Insomma, la serie ha avuto degli alti e dei bassi, come un elettrocardiogramma pazzerello. Per fortuna il Loki di Hiddleston, grazie anche al carisma di Owen Wilson (Mobius) e alla simpatia di Sophia di Martino, riesce comunque a portare a casa il risultato. Wilson ha infatti dichiarato di aver subito amato il suo personaggio a partire dal nome: “quando tutti mi chiedevano quale personaggio interpretassi davo sempre la stessa risposta: non ho un mantello, né un costume o dei superpoteri, ma solo un nome fichissimo come Mobius”. Anche Wunmi Mosaku è rimasta entusiasta della sua B-15, la prima donna “tosta” della sua carriera. La costumista Christine Wada ci fa notare un piccolo particolare dell’elmetto di B-15 e come ci siano incisi i giorni passati alla TVA.
Tra identità, grandi set e quel cameo mancato
“Ha combattuto suo fratello Thor, suo padre, elfi oscuri, giganti di ghiaccio e gli Avengers. Ma la più grande battaglia di Loki è sempre stata con sé stesso”. Infatti, lo scopo della serie, è sempre stata quella di portare Loki ad amarsi. Il percorso ha preso il via dopo l’incontro con Sylvie (Sophia Di Martino). Soltanto nella sua variante, il dio dell’inganno, ha potuto esplorare le vie del suo animo, della sua psiche. Questo gli ha permesso di aprirsi, rivelarsi all’altro senza nessuna illusione. Il pilastro su cui poggia Loki è proprio l’identità, quella con la I maiuscola. Sylvie, per esempio, nasce dalla fusione di due personaggi: incantatrice e Loki. È un personaggio del tutto nuovo creato apposta per la serie.
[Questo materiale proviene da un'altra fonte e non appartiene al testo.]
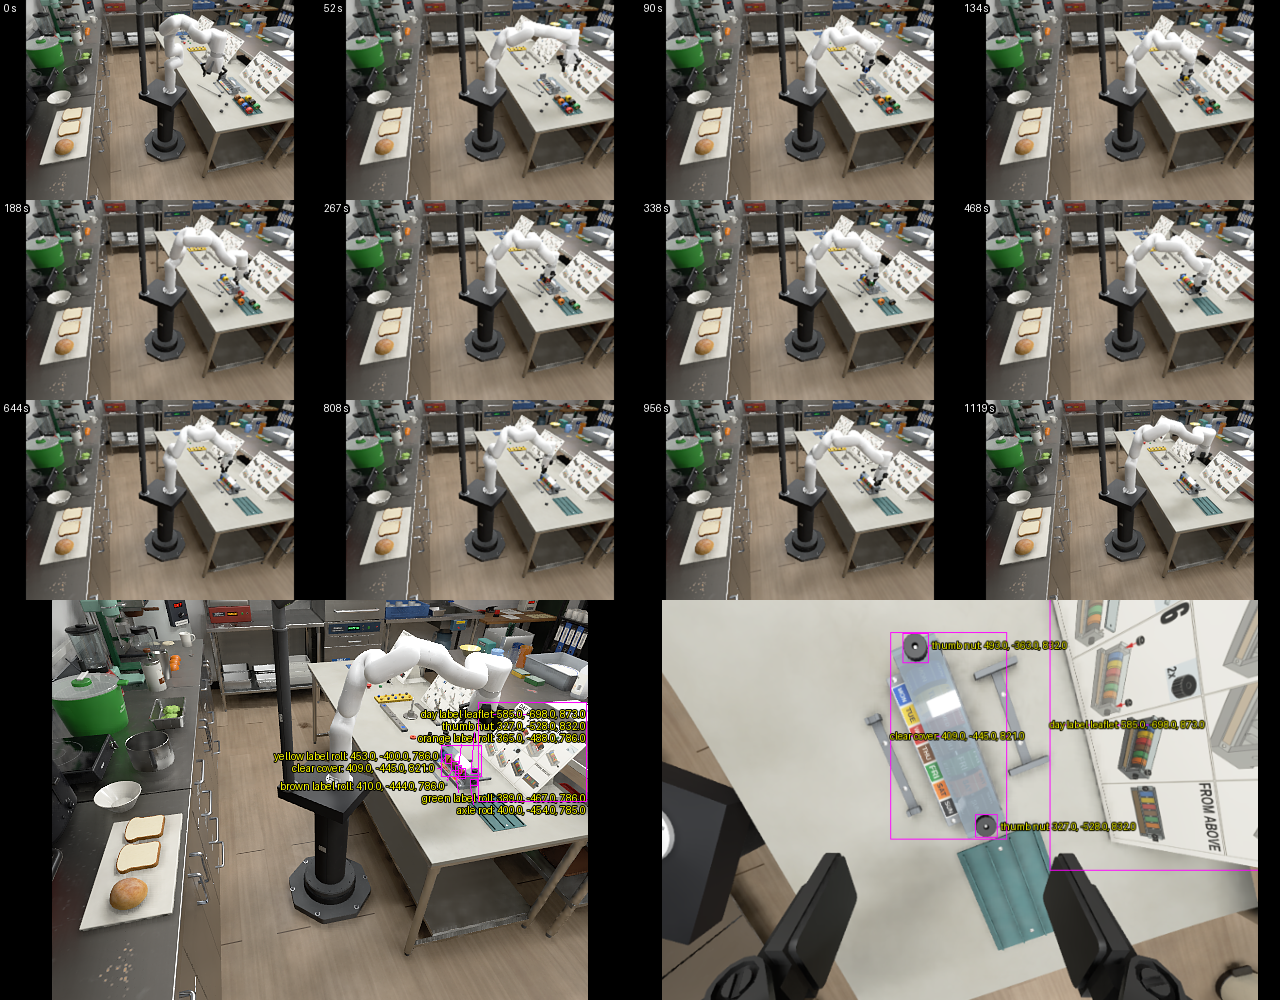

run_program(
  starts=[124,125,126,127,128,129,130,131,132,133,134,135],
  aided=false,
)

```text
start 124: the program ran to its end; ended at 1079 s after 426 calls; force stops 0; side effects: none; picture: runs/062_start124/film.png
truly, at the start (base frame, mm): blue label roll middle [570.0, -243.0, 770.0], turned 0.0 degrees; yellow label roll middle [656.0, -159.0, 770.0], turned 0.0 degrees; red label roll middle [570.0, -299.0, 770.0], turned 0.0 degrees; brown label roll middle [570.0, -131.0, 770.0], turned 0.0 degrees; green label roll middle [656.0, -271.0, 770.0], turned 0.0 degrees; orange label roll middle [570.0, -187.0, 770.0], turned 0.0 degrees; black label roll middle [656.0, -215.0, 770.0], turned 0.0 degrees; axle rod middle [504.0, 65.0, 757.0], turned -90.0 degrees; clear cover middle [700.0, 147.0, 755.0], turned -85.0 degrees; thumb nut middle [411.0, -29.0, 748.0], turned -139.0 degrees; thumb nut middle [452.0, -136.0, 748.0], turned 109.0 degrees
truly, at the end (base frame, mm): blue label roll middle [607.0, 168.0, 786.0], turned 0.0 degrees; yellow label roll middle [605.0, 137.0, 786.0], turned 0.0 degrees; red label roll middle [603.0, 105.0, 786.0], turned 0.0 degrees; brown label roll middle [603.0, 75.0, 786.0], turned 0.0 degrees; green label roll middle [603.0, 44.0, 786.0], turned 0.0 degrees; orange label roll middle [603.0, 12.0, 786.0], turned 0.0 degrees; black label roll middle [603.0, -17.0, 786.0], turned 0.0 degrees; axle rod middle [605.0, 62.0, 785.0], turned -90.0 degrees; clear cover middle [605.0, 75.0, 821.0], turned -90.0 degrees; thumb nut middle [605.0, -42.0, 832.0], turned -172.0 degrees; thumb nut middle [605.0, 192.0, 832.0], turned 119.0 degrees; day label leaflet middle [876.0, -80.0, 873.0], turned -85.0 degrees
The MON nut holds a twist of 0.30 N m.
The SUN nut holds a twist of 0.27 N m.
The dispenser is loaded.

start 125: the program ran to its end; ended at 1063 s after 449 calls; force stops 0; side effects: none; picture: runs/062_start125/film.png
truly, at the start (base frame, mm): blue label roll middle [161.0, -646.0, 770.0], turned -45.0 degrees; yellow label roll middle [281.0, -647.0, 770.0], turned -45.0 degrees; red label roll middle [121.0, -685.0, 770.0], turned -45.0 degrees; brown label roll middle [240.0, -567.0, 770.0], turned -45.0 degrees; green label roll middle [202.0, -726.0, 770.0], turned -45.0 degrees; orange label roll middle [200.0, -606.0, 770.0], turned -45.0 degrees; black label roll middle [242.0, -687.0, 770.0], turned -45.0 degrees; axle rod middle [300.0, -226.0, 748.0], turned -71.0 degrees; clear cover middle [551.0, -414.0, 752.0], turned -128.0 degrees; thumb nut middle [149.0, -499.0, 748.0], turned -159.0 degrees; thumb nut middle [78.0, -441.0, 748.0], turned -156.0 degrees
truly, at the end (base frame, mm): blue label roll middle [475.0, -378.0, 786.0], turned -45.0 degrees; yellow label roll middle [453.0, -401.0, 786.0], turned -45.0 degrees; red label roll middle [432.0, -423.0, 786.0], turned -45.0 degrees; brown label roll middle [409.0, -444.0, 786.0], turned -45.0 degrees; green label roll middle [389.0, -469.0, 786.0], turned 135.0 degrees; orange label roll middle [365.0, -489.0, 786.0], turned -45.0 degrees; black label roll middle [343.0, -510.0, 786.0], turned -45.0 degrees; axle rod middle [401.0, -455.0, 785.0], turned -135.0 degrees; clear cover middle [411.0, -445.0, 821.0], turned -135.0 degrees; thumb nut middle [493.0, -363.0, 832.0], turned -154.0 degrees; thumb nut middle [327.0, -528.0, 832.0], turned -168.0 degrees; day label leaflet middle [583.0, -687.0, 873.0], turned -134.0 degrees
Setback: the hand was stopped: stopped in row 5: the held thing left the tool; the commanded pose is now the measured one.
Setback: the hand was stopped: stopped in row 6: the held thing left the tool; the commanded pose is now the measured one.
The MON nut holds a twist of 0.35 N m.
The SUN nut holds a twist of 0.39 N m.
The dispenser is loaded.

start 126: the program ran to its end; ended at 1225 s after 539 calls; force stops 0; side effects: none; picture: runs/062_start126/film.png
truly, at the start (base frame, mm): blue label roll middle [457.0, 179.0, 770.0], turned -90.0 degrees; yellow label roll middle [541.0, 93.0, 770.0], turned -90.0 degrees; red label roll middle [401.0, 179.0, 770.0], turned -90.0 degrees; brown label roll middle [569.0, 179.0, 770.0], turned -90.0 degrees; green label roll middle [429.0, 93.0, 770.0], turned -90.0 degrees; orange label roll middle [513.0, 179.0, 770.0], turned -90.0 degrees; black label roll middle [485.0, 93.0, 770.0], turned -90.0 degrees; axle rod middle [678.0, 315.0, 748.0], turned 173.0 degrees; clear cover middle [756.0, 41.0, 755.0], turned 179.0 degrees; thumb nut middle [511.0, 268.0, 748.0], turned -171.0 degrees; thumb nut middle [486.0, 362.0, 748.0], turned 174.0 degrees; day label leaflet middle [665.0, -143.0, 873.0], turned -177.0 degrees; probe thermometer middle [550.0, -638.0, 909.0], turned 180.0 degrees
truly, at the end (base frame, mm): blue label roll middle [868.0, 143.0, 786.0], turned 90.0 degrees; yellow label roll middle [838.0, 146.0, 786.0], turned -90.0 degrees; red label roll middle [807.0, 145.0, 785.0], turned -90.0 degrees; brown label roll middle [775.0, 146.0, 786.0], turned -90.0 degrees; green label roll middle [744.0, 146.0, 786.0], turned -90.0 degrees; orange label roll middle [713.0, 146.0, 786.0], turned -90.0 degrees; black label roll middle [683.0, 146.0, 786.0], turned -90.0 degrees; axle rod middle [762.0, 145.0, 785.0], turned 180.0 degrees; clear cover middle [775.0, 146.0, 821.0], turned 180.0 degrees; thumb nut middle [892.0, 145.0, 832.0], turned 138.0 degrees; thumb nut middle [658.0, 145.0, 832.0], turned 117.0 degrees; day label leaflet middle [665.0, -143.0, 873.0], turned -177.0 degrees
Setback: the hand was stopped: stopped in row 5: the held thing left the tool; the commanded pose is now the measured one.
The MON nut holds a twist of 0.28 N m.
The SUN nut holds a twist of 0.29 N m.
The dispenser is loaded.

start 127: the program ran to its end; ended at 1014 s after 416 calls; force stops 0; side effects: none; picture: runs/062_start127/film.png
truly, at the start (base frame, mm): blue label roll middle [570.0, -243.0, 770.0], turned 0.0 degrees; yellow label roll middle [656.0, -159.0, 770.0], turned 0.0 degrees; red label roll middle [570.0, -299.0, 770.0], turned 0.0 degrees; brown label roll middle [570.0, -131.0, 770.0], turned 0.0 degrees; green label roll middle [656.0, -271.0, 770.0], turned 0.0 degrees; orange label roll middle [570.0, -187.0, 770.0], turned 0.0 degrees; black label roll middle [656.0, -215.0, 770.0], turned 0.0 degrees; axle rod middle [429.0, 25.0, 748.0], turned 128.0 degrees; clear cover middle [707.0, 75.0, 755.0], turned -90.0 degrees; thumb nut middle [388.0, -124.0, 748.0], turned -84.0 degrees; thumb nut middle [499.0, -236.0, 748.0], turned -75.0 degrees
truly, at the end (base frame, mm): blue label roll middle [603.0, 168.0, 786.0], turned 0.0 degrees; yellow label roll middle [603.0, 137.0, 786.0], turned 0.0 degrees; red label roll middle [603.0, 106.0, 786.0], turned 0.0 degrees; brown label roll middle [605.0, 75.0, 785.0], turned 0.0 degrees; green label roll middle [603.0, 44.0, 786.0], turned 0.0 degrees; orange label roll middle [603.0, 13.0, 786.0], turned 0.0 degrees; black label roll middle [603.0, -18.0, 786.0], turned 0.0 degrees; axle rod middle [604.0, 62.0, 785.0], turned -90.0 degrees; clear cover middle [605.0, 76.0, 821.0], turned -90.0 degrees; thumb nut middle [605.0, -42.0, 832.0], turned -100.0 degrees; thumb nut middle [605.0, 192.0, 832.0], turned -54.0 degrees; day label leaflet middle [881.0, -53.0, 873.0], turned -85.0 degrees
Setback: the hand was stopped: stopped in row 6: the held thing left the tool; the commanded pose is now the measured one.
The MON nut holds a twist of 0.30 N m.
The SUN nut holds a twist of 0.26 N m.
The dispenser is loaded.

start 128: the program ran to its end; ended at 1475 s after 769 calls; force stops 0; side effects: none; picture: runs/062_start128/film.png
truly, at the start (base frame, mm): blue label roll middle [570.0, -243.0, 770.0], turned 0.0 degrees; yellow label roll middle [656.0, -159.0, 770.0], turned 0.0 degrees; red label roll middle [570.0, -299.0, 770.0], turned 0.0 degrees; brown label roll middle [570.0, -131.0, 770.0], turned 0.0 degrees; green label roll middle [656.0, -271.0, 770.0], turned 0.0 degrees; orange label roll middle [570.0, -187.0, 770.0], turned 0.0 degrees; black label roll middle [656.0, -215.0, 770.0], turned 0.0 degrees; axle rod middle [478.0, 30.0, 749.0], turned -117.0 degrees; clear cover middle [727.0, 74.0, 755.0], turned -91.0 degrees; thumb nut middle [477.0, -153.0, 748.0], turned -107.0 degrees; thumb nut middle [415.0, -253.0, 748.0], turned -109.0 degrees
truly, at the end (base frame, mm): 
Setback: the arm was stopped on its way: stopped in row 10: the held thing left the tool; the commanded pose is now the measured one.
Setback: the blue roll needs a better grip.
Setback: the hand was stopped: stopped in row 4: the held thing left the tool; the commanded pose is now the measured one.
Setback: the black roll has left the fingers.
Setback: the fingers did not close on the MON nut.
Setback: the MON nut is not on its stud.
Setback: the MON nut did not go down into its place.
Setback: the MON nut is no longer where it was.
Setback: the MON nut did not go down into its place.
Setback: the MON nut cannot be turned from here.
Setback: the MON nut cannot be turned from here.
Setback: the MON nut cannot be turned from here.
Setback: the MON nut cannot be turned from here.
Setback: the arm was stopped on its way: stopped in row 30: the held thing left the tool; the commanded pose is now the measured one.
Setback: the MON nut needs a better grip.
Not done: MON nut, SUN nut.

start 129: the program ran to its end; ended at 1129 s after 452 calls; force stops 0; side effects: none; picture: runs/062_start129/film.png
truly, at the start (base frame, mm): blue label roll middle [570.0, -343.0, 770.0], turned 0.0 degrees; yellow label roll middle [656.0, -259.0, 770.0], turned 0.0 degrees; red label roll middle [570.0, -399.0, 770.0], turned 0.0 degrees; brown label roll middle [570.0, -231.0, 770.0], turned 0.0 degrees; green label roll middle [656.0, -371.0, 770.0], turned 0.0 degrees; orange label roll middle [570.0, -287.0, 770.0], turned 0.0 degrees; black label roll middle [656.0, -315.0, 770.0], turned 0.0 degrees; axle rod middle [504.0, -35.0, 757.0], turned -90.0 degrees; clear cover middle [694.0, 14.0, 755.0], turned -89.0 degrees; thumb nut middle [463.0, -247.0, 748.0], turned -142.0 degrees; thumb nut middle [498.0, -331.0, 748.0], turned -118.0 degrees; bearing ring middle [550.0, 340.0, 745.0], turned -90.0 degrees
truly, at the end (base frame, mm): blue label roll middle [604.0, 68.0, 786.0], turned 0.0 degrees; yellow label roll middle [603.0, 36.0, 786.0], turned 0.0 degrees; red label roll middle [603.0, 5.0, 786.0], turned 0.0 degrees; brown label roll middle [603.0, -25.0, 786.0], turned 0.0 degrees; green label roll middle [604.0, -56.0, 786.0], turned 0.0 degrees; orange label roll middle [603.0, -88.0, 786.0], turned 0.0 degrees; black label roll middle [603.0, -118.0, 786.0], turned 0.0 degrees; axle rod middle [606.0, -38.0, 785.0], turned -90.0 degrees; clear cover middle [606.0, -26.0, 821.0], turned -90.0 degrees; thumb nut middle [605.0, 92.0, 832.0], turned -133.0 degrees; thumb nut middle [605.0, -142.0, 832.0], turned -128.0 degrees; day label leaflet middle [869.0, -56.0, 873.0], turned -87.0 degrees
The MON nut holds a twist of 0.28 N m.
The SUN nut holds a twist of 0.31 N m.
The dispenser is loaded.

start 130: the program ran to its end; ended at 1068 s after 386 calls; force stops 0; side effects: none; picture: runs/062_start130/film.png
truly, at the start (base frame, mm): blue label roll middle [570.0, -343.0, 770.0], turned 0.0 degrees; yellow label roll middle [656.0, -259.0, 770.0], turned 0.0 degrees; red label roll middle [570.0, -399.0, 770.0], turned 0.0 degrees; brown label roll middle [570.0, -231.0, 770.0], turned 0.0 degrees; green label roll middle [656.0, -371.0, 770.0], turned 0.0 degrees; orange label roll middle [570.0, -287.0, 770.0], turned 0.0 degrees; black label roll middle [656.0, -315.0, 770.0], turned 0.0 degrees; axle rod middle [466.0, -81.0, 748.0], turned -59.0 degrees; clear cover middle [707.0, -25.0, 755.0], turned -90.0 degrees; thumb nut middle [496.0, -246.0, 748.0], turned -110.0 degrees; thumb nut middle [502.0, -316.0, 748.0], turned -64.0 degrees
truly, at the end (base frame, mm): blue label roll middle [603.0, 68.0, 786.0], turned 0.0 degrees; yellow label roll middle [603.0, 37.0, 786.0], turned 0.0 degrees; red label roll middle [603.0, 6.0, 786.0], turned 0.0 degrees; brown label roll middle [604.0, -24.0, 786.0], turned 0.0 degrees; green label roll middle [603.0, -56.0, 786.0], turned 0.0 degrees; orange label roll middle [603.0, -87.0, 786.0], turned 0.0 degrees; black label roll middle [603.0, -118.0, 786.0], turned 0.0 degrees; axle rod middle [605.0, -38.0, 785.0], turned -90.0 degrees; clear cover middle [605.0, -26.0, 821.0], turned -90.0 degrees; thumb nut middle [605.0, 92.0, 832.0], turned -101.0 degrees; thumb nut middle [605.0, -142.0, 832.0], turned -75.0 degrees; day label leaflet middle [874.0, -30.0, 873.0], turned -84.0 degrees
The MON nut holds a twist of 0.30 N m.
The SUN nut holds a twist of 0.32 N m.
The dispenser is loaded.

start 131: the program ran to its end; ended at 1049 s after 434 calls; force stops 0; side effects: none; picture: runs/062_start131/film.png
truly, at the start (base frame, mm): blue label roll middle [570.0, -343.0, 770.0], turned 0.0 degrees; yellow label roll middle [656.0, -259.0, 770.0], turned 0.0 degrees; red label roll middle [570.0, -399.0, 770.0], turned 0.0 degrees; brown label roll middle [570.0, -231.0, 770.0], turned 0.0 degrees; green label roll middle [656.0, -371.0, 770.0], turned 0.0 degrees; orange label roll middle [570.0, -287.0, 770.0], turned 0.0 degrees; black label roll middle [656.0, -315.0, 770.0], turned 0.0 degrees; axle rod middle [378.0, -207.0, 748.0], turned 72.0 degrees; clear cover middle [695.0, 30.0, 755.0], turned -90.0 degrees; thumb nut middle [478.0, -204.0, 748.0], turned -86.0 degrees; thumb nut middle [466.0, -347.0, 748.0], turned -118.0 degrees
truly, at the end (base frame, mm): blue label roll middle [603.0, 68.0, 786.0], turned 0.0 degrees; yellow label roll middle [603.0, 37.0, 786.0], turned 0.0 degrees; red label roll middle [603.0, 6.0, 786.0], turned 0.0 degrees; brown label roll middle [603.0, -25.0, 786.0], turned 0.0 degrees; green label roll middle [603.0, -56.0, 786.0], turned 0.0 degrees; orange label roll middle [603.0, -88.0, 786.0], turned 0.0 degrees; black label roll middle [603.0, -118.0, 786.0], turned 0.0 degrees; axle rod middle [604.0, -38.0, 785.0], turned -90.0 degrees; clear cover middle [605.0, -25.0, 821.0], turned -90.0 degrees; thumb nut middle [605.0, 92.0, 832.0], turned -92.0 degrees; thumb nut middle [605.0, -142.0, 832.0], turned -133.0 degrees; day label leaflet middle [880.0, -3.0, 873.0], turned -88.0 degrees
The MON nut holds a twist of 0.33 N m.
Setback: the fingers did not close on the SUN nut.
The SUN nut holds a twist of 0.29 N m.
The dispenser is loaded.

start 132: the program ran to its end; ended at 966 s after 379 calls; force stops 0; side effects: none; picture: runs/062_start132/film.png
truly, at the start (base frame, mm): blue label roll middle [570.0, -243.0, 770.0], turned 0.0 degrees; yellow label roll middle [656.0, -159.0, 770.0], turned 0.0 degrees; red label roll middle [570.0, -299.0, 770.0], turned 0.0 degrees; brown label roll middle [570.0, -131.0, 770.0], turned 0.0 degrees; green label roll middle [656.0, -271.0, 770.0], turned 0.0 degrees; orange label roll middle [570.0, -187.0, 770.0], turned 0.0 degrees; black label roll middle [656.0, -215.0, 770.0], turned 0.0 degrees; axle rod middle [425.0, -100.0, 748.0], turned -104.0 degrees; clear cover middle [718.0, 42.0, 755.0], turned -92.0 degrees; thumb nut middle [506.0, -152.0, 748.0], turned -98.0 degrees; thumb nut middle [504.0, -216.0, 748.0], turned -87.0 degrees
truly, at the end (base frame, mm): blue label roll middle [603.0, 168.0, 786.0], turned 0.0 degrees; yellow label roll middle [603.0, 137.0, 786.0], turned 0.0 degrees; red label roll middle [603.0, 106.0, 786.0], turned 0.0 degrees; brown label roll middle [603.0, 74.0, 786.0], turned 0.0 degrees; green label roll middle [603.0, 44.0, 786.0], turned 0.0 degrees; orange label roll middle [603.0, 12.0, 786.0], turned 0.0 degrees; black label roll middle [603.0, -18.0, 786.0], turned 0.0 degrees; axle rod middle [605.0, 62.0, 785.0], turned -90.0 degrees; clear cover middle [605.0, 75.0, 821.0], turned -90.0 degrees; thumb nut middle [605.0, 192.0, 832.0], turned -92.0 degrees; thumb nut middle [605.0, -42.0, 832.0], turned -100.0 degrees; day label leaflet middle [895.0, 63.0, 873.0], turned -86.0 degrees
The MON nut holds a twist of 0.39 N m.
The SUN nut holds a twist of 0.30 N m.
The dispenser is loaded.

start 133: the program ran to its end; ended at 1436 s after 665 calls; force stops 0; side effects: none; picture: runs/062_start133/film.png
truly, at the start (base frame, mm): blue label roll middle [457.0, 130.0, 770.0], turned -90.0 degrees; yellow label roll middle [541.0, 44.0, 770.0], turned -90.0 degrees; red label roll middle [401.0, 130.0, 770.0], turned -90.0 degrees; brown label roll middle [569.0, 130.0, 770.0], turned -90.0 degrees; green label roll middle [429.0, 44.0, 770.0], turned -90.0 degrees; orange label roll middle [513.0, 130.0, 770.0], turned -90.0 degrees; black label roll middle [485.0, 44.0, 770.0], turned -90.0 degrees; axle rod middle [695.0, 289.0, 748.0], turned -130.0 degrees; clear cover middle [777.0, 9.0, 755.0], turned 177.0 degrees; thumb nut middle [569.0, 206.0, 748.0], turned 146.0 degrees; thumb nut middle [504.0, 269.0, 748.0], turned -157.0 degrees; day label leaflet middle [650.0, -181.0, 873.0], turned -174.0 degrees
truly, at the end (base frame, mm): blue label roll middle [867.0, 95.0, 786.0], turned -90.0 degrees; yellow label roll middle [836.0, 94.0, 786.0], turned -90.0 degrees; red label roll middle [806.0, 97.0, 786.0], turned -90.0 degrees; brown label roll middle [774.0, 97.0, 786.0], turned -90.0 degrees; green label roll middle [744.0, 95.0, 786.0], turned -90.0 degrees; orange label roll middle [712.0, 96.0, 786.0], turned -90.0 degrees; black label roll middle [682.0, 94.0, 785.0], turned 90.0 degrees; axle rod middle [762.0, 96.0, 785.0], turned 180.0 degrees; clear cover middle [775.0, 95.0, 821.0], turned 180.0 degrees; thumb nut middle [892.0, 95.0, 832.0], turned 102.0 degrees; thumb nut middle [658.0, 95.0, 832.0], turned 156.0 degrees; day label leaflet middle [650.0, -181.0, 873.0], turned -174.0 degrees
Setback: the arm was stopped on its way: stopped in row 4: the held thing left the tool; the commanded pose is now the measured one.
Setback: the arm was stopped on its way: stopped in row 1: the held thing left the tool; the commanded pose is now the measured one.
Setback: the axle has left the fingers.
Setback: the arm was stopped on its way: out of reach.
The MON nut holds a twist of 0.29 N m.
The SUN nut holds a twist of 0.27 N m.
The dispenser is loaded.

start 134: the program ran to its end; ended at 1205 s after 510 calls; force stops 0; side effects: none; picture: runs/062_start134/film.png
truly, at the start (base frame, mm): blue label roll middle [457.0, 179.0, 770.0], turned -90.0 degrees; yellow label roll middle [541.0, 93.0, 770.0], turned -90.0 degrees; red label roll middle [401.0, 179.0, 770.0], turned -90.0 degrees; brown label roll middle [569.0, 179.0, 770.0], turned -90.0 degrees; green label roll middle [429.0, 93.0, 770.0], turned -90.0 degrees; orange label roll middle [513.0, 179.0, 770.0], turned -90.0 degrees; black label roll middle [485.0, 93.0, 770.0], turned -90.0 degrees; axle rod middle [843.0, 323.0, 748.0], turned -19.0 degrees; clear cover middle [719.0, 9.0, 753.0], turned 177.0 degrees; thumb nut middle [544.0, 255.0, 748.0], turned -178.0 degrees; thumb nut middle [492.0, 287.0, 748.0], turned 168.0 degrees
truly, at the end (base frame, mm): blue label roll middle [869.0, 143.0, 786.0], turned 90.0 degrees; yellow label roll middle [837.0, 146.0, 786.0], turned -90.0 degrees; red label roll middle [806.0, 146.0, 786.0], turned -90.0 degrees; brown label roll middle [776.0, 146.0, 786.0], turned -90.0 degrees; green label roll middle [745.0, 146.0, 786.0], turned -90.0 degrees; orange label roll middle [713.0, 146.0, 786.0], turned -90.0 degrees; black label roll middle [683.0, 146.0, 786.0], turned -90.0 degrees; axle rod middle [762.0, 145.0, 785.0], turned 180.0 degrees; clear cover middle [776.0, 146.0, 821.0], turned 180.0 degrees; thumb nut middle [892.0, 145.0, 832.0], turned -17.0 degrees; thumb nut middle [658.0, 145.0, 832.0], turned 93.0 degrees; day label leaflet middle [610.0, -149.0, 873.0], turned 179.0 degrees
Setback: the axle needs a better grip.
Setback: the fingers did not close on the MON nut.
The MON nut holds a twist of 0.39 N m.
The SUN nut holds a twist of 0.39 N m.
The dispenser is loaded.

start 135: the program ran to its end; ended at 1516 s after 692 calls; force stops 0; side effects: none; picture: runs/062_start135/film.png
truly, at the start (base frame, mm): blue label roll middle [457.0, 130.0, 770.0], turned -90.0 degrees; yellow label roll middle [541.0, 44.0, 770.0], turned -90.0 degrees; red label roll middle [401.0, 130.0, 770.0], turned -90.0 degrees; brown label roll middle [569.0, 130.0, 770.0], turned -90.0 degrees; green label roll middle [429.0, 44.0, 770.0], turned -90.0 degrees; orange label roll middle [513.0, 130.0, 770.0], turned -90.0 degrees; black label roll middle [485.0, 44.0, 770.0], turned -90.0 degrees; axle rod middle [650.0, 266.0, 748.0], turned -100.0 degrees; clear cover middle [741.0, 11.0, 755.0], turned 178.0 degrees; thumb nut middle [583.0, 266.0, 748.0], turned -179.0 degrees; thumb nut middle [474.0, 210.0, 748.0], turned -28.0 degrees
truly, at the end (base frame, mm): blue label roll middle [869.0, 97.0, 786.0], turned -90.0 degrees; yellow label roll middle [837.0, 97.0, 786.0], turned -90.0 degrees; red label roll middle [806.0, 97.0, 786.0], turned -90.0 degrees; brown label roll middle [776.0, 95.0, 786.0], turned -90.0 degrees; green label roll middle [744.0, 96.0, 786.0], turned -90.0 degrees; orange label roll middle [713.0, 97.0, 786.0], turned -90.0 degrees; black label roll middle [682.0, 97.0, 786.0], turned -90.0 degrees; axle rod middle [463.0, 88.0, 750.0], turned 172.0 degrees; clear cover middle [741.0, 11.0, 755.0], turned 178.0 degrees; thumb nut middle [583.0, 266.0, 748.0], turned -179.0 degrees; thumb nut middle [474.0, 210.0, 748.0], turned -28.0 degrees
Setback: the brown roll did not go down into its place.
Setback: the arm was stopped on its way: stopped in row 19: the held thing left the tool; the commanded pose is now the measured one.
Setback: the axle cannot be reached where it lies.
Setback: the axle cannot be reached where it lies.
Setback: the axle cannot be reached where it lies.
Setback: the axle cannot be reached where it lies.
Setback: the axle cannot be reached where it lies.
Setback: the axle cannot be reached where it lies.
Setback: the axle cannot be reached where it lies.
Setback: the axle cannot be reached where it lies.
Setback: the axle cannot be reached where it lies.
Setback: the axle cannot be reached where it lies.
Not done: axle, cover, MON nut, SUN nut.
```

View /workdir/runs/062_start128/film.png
Il suo outfit parte da zero e dalla necessità di raccontare il suo background. A tal proposito, il dietro le quinte, ci racconta la creazione di due stili di combattimento differenti. Quello aggraziato di Loki, cresciuto a palazzo, e quello feroce e di strada di Sylvie. Quest’ultima è infatti cresciuta in fuga, nascosta tra le apocalissi.
Ma veniamo alla vera chicca dell’episodio. In un concept art della TVA notiamo una variante di Rocker Racoon. Questo ci fa supporre, anzi è chiaro, che il progetto iniziale prevedeva la presenza di molte più varianti in attesa di processo, e tra queste vi era anche l’iconico membro dei Guardiani della Galassia. Non sappiamo cosa abbia fatto scartare l’idea, ma di certo sarebbe stato un cameo davvero interessante. Un’altra curiosità è legata alla realizzazione delle porte temporali. In fase di realizzazione non volevano costruire qualcosa di troppo complesso, così si sono ispirati all’effetto Holtzman degli scudi corporei di Dune. Nel particolare all’effetto glitch che distorce la luce. Ma ciò che sorprende di più è come la città di Lamentis-1 sia stata completamente ricostruita in studio (fatta eccezione per la nave spaziale che esplode alla fine della puntata). Un set davvero enorme e suggestivo, “fotografabile a 365º”. Nessun dettaglio è stato lasciato al caso, come la pittura fluorescente o gli inserti tecnologici. Questo, a parer nostro, ha giovato moltissimo al piano sequenza che ha visto Loki e Sylvie correre verso la salvezza.